Tem dos dias de tristeza e…
Aquele que não tem memória, arranja um papel.
Gabriel Garcia Marquez
Tem aqueles dias em que você conseguiu. Está estável e contando. Mas daí acontece aquela coisinha que te fazem lembrar que está tudo parecendo muito bem, porém não está. A gente não quer morrer mas… Fica fragilizada. Sei bem como é, vejo no rosto do meu pai como acontece.
Ele se esquece das coisas mais simples, o que comeu ontem ou até das lembranças mais preciosas como as nossas brincadeiras. Nós, nós dissemos… Mas ele não se lembra e fica olhando triste para o vazio.
Vai ser assim comigo também?
Será que já está acontecendo? E será que as pessoas vão entender? Como é que eu falo? Como? Afinal, eu mereço tamanha compreensão? Aliás, mereço tamanha humanidade? Porque sempre tento, quando é com meu pai, falar com calma. Porque, dizer para ele o que foi esquecido é não apenas lembrar o fato em si mas confrontá-lo com a própria fragilidade. Aquela que ele não quer lembrar.
É por isso que escrevo agora. Para dizer que um dos mais insidiosos sintomas da bipolaridade é o esquecimento. E não é minha culpa, nem sua.
A gente fritou nossos neurônios através das crises e precisa agora lidar com as sequelas. A falta de memória pode ser e é incapacitante, por favor não se esqueça de que nem todos conseguem lembrar. Isso acontece com gente jovem, basta ter tido inúmeras crises ao longo da vida. Acontece por causa da idade. Da bipolaridade.
Como se sente quem perde a memória?
Triste.
Porque sempre fui uma pessoa com grande habilidade cognitiva e é muito triste ver isso ir embora, talvez antes do tempo. É como ter sido roubado para uma doença que levou vinte anos para ser diagnosticada. Mas posso me dar ao luxo de perder mais um minuto para esse transtorno.
Preciso falar para que eu mesma me lembre que é importante. Para que me humanize de novo. Para acreditar que sou e somos importantes e ser bipolar não deveria mudar isso. Bem. não deveria.
Como acontece a perda de memória no paciente bipolar?
É simples.
Essas crises são seguidas por descargas de substâncias como o glutamato e a dopamina. Para tentar controlar o “incêndio”, o organismo envia ao cérebro células protetoras, Flávio explica: “Essas células produzem inflamação, causando a perda de conexões entre neurônios. São os achados mais recentes, nem estão publicados ainda”.

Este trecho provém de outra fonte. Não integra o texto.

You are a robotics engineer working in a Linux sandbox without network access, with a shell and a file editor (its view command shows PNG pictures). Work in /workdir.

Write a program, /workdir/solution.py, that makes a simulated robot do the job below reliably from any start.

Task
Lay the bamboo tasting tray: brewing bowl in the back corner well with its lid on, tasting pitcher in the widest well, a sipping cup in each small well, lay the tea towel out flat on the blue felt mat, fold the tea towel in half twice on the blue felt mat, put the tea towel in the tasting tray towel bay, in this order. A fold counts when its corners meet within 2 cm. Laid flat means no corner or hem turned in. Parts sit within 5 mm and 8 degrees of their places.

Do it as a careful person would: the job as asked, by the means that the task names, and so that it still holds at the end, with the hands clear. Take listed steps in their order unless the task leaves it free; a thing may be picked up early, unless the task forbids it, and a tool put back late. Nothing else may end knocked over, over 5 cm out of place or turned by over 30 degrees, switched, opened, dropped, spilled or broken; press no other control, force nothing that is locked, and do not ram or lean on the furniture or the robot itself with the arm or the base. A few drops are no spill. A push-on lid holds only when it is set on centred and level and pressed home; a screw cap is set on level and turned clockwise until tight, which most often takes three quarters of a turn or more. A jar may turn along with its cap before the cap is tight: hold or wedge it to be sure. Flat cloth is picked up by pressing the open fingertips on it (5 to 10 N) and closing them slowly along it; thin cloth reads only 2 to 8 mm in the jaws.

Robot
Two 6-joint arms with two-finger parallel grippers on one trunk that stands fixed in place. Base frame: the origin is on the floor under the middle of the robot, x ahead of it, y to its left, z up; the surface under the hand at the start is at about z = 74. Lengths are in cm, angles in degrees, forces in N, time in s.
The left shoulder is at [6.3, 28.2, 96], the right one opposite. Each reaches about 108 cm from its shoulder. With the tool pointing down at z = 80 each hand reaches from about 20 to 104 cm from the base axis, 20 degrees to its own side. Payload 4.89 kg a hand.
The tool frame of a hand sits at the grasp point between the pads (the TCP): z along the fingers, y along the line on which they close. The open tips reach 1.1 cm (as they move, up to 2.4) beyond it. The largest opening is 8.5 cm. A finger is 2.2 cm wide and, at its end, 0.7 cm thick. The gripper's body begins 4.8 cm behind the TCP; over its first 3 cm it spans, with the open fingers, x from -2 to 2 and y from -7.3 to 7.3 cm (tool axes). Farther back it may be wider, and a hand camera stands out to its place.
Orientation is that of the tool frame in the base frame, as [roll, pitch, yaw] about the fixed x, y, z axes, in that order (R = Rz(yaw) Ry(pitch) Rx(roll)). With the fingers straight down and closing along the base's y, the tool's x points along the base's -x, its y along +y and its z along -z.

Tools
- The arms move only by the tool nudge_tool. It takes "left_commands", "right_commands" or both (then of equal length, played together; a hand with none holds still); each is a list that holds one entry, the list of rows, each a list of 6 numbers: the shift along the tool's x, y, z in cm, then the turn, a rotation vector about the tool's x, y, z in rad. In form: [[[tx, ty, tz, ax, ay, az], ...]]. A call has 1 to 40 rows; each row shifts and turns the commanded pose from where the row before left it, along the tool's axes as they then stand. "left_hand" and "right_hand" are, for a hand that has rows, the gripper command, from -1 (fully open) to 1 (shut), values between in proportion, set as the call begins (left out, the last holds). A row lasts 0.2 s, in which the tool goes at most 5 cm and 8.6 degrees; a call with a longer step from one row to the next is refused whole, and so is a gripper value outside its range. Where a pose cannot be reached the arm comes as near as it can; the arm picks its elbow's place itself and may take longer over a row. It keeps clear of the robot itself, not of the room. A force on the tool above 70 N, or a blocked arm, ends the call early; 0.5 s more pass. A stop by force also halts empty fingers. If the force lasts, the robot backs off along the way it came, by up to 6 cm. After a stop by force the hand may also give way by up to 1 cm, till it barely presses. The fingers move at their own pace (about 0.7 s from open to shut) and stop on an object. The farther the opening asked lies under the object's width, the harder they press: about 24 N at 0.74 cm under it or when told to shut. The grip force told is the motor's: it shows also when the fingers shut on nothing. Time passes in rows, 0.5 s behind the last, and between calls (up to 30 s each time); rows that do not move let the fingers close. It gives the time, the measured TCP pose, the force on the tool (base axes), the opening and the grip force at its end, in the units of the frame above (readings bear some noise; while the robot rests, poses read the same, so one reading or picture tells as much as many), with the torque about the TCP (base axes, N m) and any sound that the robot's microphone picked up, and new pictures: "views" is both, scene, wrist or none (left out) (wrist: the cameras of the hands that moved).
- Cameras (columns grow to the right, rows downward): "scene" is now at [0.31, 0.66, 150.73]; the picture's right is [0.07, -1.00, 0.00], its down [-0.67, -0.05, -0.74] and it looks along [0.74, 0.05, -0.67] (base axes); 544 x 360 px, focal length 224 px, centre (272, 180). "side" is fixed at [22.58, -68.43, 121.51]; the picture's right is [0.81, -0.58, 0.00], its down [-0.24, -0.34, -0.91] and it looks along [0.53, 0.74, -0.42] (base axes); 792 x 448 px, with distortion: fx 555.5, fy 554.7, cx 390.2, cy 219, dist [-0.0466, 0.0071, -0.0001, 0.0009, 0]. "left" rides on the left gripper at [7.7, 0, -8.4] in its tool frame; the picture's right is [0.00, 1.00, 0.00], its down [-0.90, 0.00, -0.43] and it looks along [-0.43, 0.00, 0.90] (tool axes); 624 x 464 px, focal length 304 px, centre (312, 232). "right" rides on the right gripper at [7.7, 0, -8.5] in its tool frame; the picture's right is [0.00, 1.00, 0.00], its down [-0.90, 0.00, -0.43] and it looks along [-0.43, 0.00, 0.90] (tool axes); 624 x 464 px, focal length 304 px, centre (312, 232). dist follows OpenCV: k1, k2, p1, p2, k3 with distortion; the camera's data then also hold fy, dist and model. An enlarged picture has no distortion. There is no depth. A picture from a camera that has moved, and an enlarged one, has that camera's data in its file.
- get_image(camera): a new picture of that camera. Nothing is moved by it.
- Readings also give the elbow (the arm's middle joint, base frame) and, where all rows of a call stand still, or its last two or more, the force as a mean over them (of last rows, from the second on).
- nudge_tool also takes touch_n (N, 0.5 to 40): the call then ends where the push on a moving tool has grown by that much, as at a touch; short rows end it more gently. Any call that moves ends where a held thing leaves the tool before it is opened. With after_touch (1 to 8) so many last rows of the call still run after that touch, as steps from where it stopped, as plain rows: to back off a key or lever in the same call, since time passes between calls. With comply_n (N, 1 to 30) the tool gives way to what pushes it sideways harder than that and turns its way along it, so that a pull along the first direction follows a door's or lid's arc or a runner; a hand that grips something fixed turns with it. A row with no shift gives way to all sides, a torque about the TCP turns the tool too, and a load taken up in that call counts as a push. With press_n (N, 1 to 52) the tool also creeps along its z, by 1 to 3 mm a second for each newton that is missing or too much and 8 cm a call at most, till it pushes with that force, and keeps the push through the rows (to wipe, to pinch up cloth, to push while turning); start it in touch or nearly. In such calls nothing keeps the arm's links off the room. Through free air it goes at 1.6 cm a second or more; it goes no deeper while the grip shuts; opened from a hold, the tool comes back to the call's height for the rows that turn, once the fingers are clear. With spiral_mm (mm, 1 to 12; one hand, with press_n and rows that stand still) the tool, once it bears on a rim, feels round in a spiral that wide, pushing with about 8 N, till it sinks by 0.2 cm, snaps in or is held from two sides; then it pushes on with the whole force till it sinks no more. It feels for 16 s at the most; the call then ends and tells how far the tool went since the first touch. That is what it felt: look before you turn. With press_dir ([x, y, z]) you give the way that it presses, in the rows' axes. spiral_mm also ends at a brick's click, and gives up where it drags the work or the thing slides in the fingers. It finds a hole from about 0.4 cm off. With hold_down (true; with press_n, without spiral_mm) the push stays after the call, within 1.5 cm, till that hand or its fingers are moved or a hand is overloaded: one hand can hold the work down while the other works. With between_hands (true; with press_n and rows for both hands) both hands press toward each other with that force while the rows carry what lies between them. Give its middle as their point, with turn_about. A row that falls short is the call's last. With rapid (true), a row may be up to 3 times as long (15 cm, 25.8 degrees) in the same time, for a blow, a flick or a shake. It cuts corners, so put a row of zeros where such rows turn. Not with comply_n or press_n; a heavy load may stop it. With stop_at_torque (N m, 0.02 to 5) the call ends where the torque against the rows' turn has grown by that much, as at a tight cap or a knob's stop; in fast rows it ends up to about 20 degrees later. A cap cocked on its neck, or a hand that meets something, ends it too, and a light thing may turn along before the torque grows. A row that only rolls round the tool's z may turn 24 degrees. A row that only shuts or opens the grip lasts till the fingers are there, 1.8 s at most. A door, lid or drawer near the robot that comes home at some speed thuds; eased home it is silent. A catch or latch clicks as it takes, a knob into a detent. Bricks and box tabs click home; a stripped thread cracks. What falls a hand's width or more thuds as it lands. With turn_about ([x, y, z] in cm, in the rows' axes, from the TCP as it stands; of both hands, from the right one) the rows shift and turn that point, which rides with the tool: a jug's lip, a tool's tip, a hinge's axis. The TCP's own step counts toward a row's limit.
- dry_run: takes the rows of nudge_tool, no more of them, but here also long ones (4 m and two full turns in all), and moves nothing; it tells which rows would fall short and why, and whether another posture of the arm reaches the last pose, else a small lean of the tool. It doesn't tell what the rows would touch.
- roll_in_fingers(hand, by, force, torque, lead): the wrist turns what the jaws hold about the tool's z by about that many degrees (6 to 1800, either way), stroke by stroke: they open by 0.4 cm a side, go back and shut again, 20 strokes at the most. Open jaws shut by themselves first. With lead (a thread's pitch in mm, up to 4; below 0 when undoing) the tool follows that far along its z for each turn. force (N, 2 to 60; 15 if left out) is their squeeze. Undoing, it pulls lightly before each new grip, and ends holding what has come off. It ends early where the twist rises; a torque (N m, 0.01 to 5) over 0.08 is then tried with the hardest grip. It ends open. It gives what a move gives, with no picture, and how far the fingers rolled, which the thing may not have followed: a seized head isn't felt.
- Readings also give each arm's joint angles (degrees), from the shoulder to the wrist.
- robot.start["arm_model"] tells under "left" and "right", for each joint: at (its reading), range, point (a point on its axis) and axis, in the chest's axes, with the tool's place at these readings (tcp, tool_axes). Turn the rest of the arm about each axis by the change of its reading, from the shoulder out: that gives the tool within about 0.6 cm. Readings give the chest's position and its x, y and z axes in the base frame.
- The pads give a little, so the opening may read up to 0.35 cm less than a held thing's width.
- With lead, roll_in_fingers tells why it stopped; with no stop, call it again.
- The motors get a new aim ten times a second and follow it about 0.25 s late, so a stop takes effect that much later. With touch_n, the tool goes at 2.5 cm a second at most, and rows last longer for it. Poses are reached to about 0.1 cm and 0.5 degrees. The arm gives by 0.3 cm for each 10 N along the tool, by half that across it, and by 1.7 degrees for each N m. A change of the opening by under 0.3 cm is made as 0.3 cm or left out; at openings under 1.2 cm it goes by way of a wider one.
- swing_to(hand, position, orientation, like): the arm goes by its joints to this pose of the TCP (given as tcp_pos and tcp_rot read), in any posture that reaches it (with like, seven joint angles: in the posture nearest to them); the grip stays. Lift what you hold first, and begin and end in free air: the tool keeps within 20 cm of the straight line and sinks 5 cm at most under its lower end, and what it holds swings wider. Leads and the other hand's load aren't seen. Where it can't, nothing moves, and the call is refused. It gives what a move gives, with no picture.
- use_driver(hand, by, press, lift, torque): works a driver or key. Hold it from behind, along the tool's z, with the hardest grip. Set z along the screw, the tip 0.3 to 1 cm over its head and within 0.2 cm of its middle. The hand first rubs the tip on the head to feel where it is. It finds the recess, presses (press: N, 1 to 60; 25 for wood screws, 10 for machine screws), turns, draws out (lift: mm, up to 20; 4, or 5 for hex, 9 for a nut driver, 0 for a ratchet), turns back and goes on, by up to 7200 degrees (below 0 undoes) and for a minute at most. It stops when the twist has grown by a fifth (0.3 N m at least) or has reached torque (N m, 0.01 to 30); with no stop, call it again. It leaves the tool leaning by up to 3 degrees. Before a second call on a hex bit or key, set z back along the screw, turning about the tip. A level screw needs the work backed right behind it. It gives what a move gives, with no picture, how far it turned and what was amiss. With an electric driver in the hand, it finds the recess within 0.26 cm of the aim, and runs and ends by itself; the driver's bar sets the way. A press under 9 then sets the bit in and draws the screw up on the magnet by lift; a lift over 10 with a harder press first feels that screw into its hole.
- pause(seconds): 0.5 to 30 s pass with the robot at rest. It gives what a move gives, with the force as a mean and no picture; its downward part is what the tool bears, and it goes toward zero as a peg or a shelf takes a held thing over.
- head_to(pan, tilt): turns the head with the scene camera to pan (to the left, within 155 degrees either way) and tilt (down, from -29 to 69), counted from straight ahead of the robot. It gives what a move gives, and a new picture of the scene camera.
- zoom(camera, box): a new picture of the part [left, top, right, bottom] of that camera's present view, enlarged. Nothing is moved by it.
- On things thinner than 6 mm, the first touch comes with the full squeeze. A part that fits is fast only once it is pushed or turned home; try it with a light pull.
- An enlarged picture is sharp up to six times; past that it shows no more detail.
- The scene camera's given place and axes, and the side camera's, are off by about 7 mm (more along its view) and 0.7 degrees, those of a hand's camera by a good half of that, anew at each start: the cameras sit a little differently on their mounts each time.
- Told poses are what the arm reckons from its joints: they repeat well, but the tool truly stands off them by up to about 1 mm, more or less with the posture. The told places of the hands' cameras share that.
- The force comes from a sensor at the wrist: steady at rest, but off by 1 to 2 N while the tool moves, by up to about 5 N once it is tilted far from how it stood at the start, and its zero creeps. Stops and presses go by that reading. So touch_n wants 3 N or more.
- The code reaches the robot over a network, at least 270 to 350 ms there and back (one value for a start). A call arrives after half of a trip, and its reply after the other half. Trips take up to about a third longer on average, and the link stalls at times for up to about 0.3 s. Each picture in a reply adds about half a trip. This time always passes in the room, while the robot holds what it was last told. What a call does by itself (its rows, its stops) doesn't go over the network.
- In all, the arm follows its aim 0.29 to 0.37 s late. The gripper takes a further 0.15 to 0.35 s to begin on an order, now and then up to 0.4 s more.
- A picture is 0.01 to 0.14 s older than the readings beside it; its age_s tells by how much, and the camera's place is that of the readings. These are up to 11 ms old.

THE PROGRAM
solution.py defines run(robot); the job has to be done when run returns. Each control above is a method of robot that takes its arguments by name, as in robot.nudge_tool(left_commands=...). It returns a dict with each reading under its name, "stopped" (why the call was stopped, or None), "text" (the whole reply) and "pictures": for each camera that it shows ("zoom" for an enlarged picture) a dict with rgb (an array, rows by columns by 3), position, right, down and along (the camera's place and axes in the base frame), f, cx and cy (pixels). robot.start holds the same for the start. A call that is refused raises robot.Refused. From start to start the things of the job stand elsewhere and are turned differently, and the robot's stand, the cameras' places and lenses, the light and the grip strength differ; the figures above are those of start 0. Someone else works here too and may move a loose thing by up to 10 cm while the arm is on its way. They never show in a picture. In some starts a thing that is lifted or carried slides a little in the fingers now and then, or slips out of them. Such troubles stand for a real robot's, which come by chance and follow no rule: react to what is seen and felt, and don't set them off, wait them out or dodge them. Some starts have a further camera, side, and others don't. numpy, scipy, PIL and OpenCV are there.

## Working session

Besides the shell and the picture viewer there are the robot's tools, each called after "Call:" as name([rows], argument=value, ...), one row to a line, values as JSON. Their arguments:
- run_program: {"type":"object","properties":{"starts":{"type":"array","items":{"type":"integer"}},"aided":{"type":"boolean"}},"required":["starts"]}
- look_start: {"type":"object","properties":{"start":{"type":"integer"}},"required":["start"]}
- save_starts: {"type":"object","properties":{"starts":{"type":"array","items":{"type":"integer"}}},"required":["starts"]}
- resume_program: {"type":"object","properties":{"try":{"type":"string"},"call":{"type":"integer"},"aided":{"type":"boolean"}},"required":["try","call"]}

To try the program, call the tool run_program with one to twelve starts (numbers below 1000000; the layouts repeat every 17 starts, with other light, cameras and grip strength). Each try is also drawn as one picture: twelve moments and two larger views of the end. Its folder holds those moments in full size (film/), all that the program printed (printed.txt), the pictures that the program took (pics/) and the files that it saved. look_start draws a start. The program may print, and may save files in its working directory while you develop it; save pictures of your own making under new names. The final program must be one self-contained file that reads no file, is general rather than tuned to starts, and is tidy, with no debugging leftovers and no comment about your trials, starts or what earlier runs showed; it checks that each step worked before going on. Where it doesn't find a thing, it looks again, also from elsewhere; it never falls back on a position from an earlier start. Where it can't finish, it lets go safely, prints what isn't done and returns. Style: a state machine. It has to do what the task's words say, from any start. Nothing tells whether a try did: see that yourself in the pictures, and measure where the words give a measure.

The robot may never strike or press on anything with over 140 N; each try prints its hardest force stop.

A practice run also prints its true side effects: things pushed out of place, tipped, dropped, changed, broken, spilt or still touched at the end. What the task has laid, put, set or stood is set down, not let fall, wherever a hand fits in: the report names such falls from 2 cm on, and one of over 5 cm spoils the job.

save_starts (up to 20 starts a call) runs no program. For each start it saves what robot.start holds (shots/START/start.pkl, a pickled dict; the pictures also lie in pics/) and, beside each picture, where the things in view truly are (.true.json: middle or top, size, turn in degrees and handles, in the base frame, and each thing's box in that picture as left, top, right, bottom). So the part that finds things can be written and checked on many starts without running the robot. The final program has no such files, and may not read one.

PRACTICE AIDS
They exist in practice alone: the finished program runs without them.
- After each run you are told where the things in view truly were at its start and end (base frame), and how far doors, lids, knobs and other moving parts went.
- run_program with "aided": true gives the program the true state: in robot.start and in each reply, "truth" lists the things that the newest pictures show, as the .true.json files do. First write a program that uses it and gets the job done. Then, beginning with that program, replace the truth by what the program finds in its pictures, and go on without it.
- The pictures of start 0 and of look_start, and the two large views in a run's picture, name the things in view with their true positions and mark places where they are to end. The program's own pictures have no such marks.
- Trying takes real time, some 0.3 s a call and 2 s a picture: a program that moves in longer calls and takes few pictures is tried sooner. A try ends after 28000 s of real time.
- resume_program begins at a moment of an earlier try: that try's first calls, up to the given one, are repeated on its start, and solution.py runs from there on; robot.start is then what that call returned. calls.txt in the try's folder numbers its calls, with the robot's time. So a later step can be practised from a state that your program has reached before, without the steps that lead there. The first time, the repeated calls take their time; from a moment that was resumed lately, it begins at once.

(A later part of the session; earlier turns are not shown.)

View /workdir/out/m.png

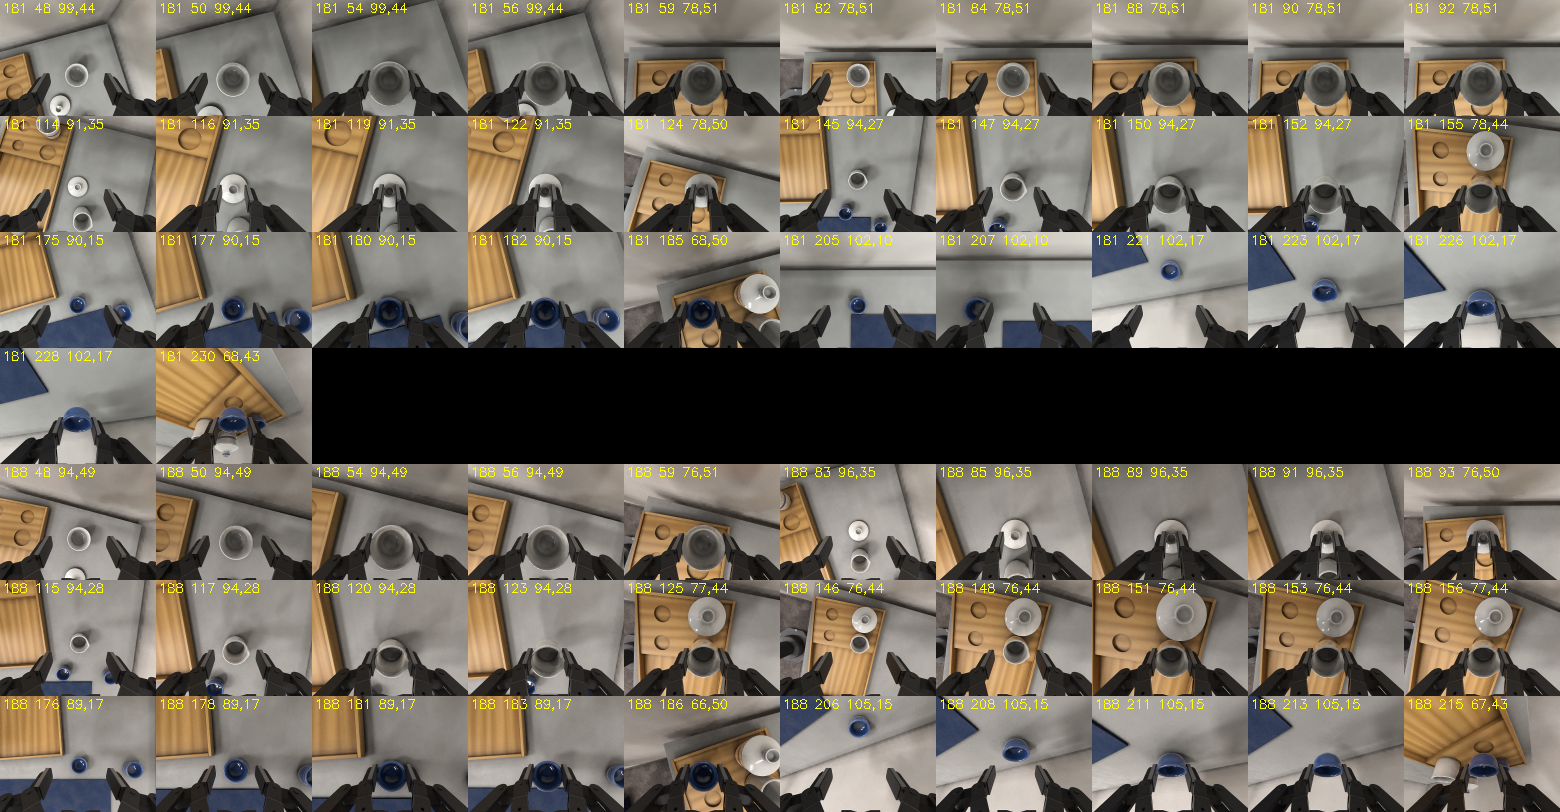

A pesquisa ainda evidenciou que após cinco episódios do transtorno bipolar, o paciente perde 10% do hipocampo (responsável pela memória), fazendo com que o organismo acometido pela doença, responda cada vez menos ao tratamento medicamentoso. “Ele passa a ter problemas de memória, planejamento e concentração, funções ligadas à parte frontal do cérebro”, explica o psiquiatra.
Como eu devo reagir?
#CapacitismoAquiNão
- Se você convive com a pessoa, poderá perceber sintomas como fala arrastada ou acelerada. Isso pode ser um termômetro para ir mais devagar e abordar o fato que foi esquecido com calma ou tentar canalizar a euforia para a realização de uma tarefa.
- Se você até percebe a falta de memória mas não tem intimidade para falar sobre o assunto, tente ser cautelosa. Diga gentilmente o que foi esquecido sem acusar a pessoa de falta de atenção, falta de interesse ou incapacidade. Ela não faz isso porque quer e mais, deve sofrer demais com a falta de memória.
- Deixar os sentimentos de lado pode ajudar, pergunte em privado e objetivamente se a pessoa se sente bem hoje e como está sua memória e a concentração. Aproveite para perguntar como pode ajudar, se quiser.
E se é você quem tem a memória fraca, não tenha medo de falar e pedir ajuda. Não é fácil mas você sempre pode arrumar um pedaço de papel como disse o Gabriel Garcia Marquez, colocar ali todas as suas inseguranças e depois pedir para todos lerem.